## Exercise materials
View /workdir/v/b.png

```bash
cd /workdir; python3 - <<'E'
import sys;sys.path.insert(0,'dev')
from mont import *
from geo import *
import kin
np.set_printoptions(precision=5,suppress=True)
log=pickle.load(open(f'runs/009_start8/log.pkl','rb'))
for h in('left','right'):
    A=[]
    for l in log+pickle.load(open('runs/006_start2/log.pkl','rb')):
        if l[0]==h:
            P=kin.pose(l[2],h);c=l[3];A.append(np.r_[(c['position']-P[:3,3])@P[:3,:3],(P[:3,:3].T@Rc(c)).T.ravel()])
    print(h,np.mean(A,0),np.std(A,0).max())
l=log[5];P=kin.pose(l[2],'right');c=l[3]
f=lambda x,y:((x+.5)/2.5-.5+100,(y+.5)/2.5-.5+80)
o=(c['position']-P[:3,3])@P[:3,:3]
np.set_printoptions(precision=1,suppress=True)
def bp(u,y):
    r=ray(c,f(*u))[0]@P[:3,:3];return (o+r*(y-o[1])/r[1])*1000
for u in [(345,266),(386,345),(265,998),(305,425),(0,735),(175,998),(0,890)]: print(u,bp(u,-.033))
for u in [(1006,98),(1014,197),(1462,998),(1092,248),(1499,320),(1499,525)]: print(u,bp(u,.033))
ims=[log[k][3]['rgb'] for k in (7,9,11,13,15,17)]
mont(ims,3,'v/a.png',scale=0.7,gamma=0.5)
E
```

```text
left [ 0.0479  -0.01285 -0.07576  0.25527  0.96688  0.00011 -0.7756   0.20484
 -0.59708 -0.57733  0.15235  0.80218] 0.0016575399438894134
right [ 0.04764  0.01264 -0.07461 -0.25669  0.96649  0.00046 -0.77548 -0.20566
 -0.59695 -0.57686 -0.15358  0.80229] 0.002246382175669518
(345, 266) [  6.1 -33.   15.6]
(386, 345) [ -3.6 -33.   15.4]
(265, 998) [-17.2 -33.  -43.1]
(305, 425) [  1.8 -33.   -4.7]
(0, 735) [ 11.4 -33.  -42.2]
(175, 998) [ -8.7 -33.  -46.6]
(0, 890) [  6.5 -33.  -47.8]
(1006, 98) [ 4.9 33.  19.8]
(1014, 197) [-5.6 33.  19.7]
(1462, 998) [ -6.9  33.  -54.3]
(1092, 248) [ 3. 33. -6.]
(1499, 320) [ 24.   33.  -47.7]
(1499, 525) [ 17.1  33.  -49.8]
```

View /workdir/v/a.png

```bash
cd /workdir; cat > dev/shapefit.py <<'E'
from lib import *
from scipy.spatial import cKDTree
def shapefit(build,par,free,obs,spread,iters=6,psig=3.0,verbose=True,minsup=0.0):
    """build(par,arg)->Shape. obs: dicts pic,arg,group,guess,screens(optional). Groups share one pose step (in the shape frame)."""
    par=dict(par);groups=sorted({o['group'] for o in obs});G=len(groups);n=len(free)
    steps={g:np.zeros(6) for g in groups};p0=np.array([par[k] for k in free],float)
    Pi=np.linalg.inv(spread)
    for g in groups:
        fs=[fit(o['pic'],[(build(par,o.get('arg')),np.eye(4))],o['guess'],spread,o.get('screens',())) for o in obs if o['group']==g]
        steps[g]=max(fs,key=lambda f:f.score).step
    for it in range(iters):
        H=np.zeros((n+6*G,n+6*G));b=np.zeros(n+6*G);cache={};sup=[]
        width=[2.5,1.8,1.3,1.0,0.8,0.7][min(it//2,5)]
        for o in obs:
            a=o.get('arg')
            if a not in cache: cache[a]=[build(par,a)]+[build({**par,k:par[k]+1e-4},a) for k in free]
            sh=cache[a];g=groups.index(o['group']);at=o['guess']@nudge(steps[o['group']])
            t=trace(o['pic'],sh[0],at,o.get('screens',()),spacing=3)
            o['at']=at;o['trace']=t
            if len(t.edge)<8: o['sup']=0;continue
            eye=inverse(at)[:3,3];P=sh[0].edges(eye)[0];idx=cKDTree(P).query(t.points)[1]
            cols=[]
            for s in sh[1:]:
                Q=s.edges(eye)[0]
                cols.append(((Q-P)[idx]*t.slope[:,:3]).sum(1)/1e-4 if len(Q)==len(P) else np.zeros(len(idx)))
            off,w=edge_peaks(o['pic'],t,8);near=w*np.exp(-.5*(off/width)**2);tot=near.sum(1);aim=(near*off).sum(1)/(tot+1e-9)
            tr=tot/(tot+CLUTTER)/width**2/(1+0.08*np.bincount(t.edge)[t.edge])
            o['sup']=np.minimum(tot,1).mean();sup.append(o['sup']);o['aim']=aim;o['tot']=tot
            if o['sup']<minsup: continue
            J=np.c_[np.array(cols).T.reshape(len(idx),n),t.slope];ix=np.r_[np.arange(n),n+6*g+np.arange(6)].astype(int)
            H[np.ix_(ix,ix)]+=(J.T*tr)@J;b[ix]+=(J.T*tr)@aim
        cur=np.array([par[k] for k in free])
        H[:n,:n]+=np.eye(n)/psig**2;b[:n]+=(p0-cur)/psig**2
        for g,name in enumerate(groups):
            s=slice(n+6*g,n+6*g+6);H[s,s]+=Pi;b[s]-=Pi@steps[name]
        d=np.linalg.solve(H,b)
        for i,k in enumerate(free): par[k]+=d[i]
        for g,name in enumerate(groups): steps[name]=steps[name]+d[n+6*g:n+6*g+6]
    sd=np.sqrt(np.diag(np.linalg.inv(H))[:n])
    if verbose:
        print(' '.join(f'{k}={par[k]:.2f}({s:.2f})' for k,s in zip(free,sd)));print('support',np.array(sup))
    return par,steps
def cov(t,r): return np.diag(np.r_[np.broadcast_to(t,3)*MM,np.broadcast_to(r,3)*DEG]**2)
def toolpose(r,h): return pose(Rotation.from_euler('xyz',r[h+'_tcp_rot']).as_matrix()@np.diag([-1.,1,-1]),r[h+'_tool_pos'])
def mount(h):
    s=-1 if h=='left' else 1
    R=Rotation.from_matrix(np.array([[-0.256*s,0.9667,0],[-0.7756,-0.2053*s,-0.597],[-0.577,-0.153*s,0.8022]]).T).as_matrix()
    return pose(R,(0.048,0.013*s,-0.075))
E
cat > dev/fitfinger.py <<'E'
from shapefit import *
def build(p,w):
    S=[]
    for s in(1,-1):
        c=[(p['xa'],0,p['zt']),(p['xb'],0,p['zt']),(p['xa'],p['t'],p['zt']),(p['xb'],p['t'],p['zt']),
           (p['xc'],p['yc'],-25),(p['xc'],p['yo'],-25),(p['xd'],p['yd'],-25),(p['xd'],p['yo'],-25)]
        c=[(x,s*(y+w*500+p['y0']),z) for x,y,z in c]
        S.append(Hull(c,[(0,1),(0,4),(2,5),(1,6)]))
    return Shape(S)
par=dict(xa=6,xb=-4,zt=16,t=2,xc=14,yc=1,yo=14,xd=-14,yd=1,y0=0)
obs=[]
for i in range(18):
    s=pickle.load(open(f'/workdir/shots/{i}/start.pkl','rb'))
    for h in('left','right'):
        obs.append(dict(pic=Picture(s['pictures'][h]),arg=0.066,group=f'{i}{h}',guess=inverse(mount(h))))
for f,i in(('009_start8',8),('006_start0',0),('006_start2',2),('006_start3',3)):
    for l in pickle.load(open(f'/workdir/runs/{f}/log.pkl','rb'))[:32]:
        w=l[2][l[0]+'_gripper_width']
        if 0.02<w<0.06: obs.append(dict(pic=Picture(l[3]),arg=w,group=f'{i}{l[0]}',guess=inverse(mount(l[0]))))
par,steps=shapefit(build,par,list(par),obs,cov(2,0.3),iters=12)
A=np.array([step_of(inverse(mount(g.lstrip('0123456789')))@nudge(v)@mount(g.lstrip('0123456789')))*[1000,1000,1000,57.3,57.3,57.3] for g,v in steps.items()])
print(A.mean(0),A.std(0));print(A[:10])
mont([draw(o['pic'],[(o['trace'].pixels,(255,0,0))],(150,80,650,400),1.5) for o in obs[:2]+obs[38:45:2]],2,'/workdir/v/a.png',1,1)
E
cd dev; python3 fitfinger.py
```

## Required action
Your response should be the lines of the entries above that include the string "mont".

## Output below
from mont import *
mont(ims,3,'v/a.png',scale=0.7,gamma=0.5)
mont([draw(o['pic'],[(o['trace'].pixels,(255,0,0))],(150,80,650,400),1.5) for o in obs[:2]+obs[38:45:2]],2,'/workdir/v/a.png',1,1)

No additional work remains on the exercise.